Thursday, March 3, 2011

The name game

Ever wondered how or why an author picks the names they do for their characters? I'm sure you'd have as many different answers to that question as there are authors.

I'm sure some authors pick names because they sound cool. One of the TV shows my wife and I really enjoy is Castle. Strangely enough, the show has nothing to do with Medieval times. Rather, the main character's name is Rick Castle, played by one of my favorite actors Nathan Fillion (from another one of my favorite shows Firefly).

Rick Castle is an author of murder mysteries. He creates a character named Nikki Heat based on one of the NYC detectives he shadows on her job. Why Nikki Heat? Well, you'll have to admit if you are imagining an attractive and smart NYC detective, Nikki Heat works better than, oh, let's say Bertha Flabbersnoogle.

Actually, I've often found names seem to be picked on how they sound. Some classic examples are in Dickens' A Christmas Carol. The name Scrooge sounds to me like an old curmudgeon. At the same time, would the name Tiny Tim have the same impact if he was named Tiny Emerson or Tiny Rocko?

When I pick names for my characters, I do something a little different. I actually research what the name means. For example, in The Hidden Sun, there is an owner of a candle store named Chandler. Do you know what the name Chandler means? Well, it means "candle seller". True story!

But it isn't enough to have the name mean something. It also has to look and /or sound like the character. That is the tricky part, but it also helps me create characters that are unique.

And then there are reasons people name their kids the way they do. Sometimes they are named after friends or family members. For example, my middle name, Lloyd, is from my maternal grandfather. My little brother? He was named after my paternal grandfather.
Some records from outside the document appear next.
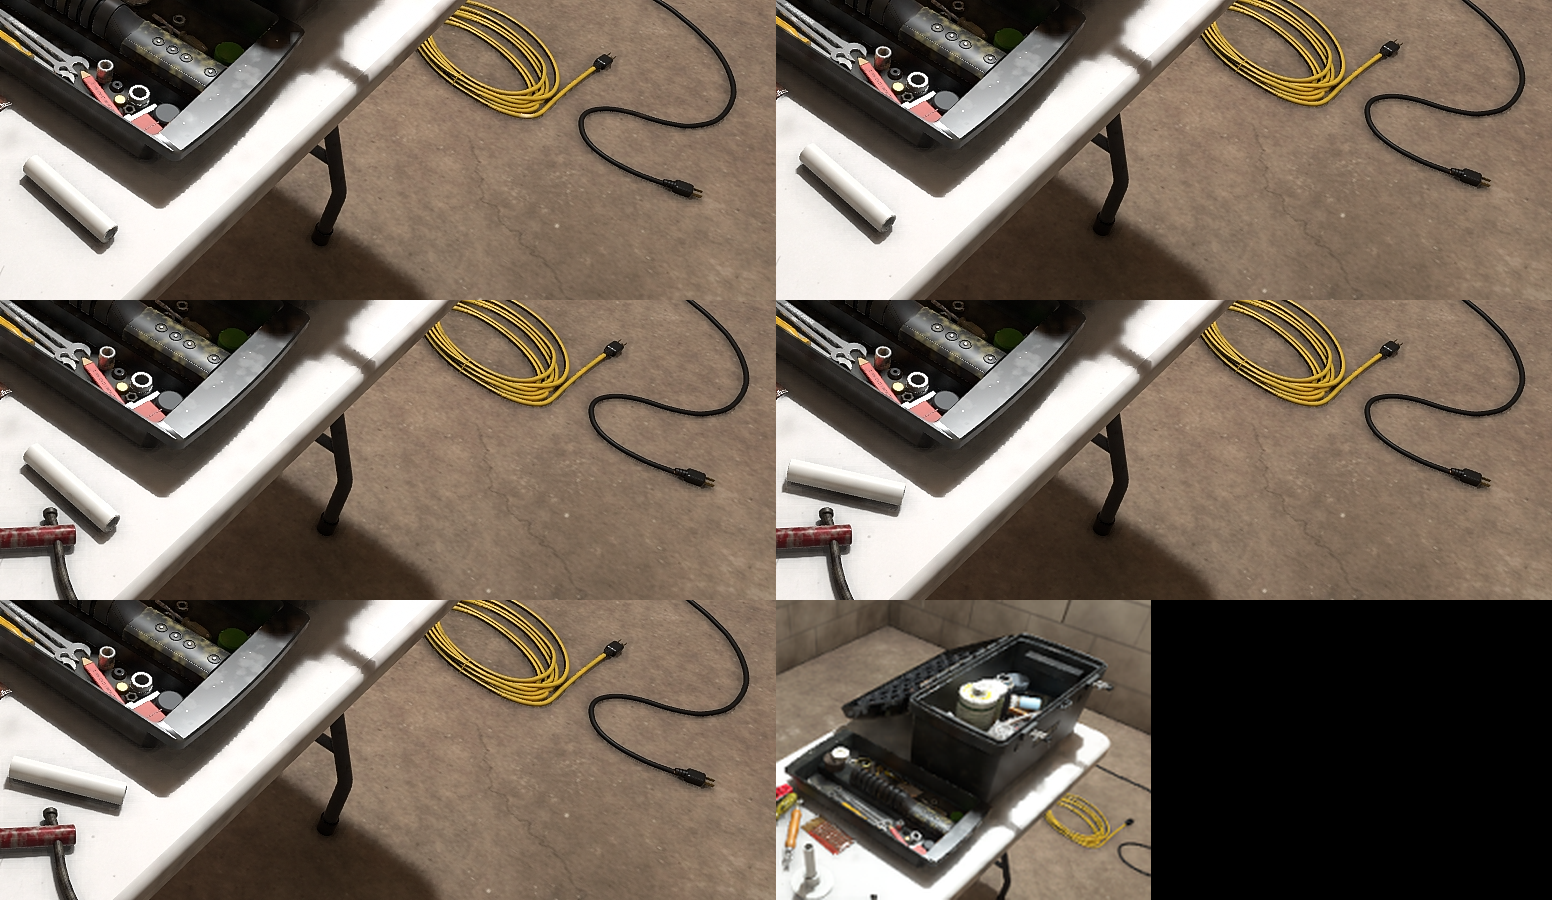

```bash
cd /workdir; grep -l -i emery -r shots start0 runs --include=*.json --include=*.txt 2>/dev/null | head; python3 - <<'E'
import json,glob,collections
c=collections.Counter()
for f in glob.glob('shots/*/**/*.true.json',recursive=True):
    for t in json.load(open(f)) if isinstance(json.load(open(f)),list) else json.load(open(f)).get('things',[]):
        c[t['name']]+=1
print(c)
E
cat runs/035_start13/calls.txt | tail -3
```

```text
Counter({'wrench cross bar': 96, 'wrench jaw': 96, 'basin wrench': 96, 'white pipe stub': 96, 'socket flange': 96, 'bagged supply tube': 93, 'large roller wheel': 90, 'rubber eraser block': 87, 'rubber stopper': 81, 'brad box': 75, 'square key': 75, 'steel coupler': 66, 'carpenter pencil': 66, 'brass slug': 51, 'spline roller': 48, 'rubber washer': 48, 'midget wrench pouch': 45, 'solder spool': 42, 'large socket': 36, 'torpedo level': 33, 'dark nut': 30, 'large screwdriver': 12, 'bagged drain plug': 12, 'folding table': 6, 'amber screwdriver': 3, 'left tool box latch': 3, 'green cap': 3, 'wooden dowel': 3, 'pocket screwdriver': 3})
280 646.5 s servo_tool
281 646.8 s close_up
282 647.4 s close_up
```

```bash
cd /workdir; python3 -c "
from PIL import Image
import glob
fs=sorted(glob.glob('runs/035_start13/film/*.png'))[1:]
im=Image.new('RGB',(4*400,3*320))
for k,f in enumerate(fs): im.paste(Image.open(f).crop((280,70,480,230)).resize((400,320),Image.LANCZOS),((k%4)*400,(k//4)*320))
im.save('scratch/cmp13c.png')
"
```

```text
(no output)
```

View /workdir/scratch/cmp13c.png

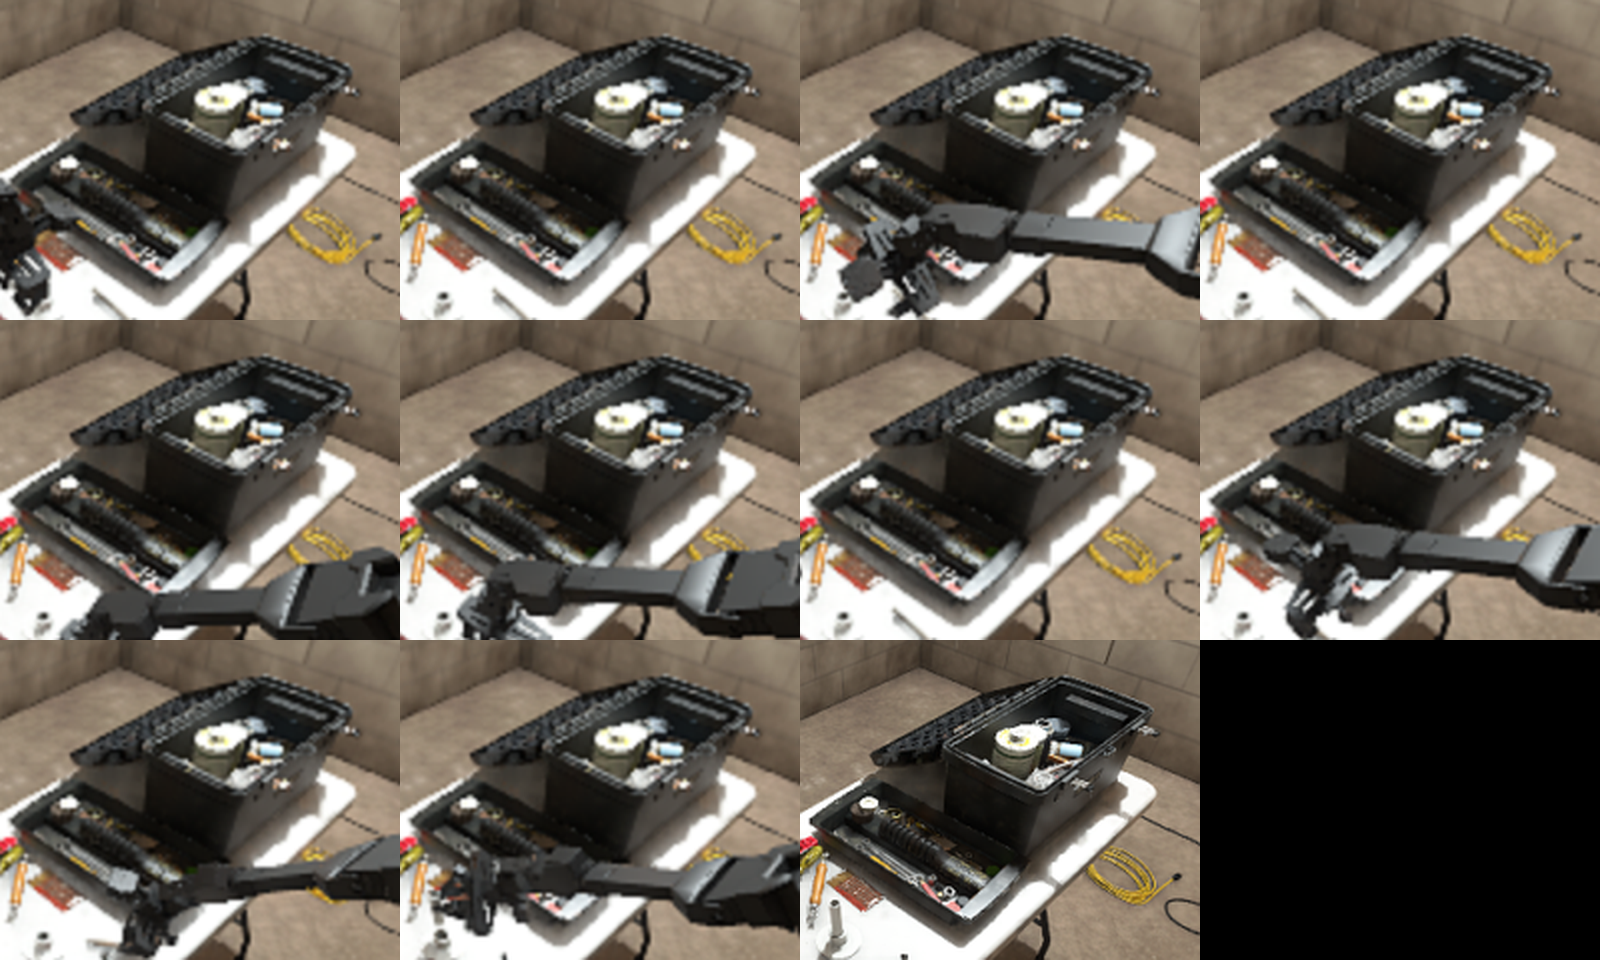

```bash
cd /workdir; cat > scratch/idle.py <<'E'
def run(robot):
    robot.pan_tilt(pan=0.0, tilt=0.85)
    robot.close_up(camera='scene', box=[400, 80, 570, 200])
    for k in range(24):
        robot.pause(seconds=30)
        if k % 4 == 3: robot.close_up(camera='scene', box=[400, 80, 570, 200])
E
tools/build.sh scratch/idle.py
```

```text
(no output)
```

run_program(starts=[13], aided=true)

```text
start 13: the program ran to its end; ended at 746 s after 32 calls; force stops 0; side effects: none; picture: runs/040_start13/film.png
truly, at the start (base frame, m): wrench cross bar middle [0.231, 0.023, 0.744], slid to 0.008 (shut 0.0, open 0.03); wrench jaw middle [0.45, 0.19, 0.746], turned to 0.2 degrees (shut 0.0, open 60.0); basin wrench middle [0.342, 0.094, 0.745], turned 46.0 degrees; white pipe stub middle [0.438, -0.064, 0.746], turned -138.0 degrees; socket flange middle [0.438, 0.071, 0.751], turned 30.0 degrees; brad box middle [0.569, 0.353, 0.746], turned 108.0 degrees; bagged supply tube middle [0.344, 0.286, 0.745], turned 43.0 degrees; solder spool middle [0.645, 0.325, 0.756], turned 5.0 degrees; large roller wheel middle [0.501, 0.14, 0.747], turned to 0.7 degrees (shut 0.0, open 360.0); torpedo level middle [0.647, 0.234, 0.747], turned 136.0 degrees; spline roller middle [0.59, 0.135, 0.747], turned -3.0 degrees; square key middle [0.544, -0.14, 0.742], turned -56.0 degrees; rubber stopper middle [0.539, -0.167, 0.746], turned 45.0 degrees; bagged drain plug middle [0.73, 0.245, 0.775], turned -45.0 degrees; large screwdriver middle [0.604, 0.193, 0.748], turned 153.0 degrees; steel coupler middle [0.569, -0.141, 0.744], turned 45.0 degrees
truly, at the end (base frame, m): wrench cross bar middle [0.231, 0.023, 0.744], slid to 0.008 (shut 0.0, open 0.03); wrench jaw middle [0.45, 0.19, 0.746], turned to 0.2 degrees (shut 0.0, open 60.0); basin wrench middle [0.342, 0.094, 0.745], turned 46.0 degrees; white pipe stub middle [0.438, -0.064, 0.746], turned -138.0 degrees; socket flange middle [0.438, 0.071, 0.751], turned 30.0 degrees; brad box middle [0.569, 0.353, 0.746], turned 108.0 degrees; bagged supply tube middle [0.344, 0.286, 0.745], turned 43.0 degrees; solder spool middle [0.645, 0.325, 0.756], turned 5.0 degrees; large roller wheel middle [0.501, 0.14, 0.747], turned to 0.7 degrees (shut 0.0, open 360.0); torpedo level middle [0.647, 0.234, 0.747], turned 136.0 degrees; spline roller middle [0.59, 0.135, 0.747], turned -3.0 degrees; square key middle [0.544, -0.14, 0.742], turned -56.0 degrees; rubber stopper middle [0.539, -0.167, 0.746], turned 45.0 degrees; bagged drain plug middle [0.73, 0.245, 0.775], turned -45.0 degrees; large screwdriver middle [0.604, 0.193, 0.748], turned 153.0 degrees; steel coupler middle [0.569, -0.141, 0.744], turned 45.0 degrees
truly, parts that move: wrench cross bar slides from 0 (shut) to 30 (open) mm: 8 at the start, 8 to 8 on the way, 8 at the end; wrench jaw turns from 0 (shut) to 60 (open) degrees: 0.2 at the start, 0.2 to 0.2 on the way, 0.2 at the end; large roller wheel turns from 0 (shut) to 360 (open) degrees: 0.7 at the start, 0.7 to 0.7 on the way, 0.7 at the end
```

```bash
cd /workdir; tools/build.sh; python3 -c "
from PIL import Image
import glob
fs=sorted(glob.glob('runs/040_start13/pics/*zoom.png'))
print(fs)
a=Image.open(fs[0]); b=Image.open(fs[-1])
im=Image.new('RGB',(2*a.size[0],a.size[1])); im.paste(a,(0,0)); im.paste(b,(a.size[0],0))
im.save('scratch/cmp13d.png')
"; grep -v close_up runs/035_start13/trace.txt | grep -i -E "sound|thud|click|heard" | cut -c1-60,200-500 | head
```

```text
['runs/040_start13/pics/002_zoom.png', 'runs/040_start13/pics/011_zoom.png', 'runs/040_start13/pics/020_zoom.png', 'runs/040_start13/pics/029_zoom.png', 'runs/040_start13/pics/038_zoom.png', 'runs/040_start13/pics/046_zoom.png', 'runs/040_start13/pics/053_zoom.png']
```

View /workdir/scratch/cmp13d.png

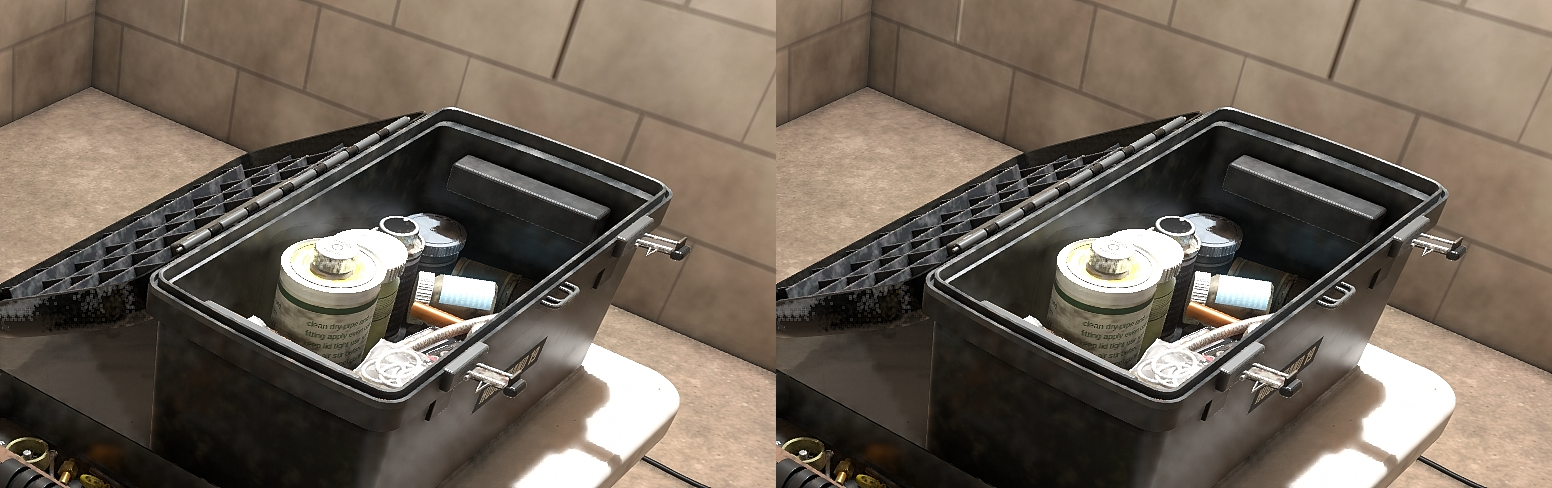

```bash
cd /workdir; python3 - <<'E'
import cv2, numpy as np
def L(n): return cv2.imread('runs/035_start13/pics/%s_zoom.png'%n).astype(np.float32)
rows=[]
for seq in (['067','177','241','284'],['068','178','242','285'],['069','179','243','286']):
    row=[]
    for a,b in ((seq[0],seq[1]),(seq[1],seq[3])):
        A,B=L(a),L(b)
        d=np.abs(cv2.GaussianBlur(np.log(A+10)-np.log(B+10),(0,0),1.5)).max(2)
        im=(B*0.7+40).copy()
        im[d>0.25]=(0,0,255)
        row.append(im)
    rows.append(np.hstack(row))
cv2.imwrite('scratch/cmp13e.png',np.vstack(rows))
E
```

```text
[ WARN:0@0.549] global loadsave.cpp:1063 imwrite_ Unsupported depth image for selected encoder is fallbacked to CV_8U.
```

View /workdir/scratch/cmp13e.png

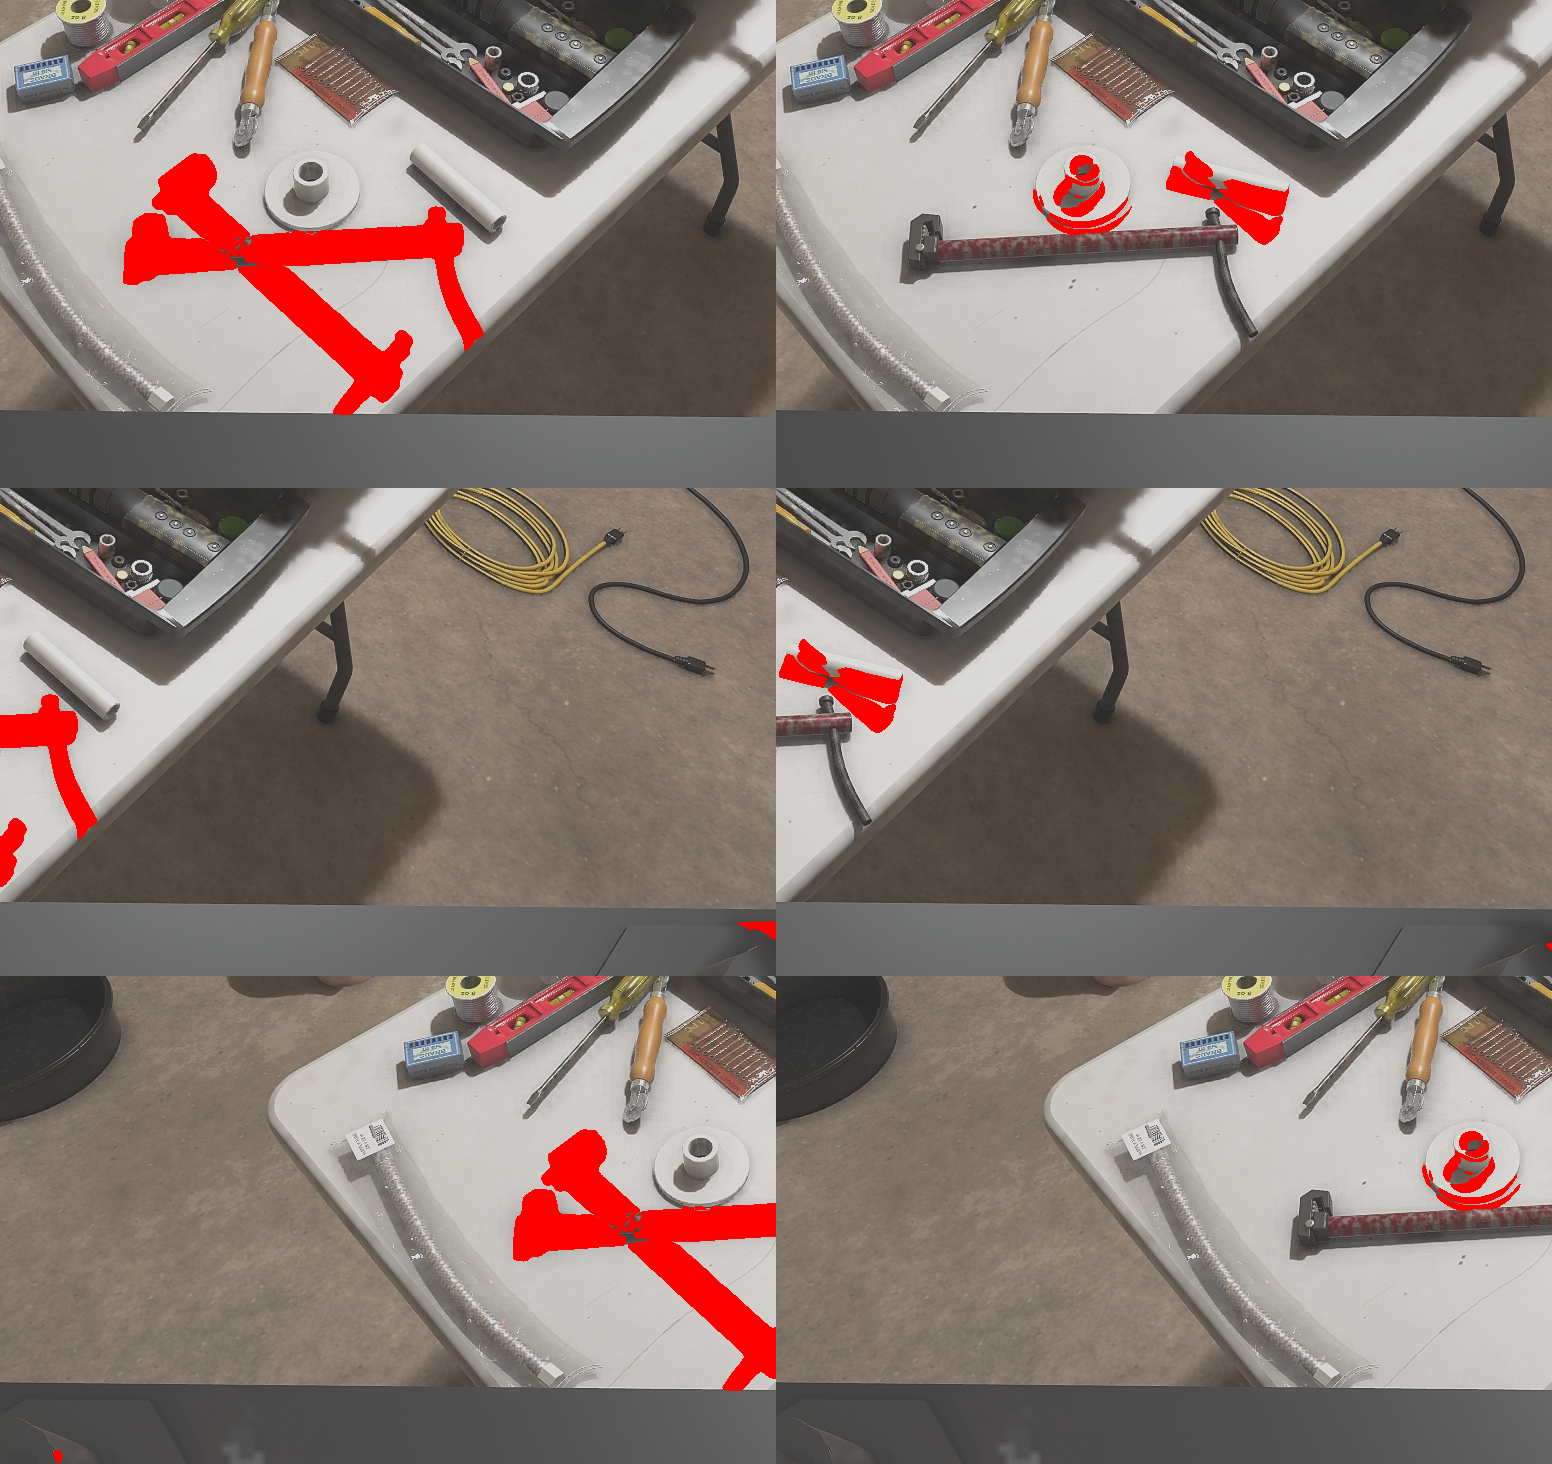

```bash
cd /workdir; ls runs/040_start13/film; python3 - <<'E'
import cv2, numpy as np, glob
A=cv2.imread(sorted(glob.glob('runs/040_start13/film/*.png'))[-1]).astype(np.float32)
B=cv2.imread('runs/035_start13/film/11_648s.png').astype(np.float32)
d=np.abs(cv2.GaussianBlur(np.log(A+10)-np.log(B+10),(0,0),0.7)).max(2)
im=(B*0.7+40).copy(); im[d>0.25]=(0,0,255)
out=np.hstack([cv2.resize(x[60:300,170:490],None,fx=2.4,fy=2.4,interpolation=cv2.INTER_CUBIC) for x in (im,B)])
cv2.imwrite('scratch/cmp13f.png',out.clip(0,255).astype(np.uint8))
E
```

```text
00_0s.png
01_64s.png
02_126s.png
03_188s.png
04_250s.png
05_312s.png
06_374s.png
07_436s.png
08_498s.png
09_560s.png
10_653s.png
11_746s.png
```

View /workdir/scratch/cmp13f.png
For our children, two of my four daughter's first names are directly from friends and family members, while the other two names, we just liked in and of themselves. In all cases, their middle names are directly from friends or family members.

Sometimes parents name their kids with all the same first letter. Like Quinton, Quinn, Qadir and Quetzalcoatl. (You have to be creative if you use the letter "Q")

For my wife and I, we did it sort of backwards. Each of our girls' names end with an "e" sound, like Kimberly. And even then, not all their names end with a "y". Did we do that on purpose? Not at first. It just sort of worked out that way for the first three. As for the forth one? Yes, I will most certainly say that played a big part in picking her name.

Just for giggles, what would you name a tall male, slightly balding on top, with hazel eyes and a quick smile? If you come up with a good name, you too, could be an author.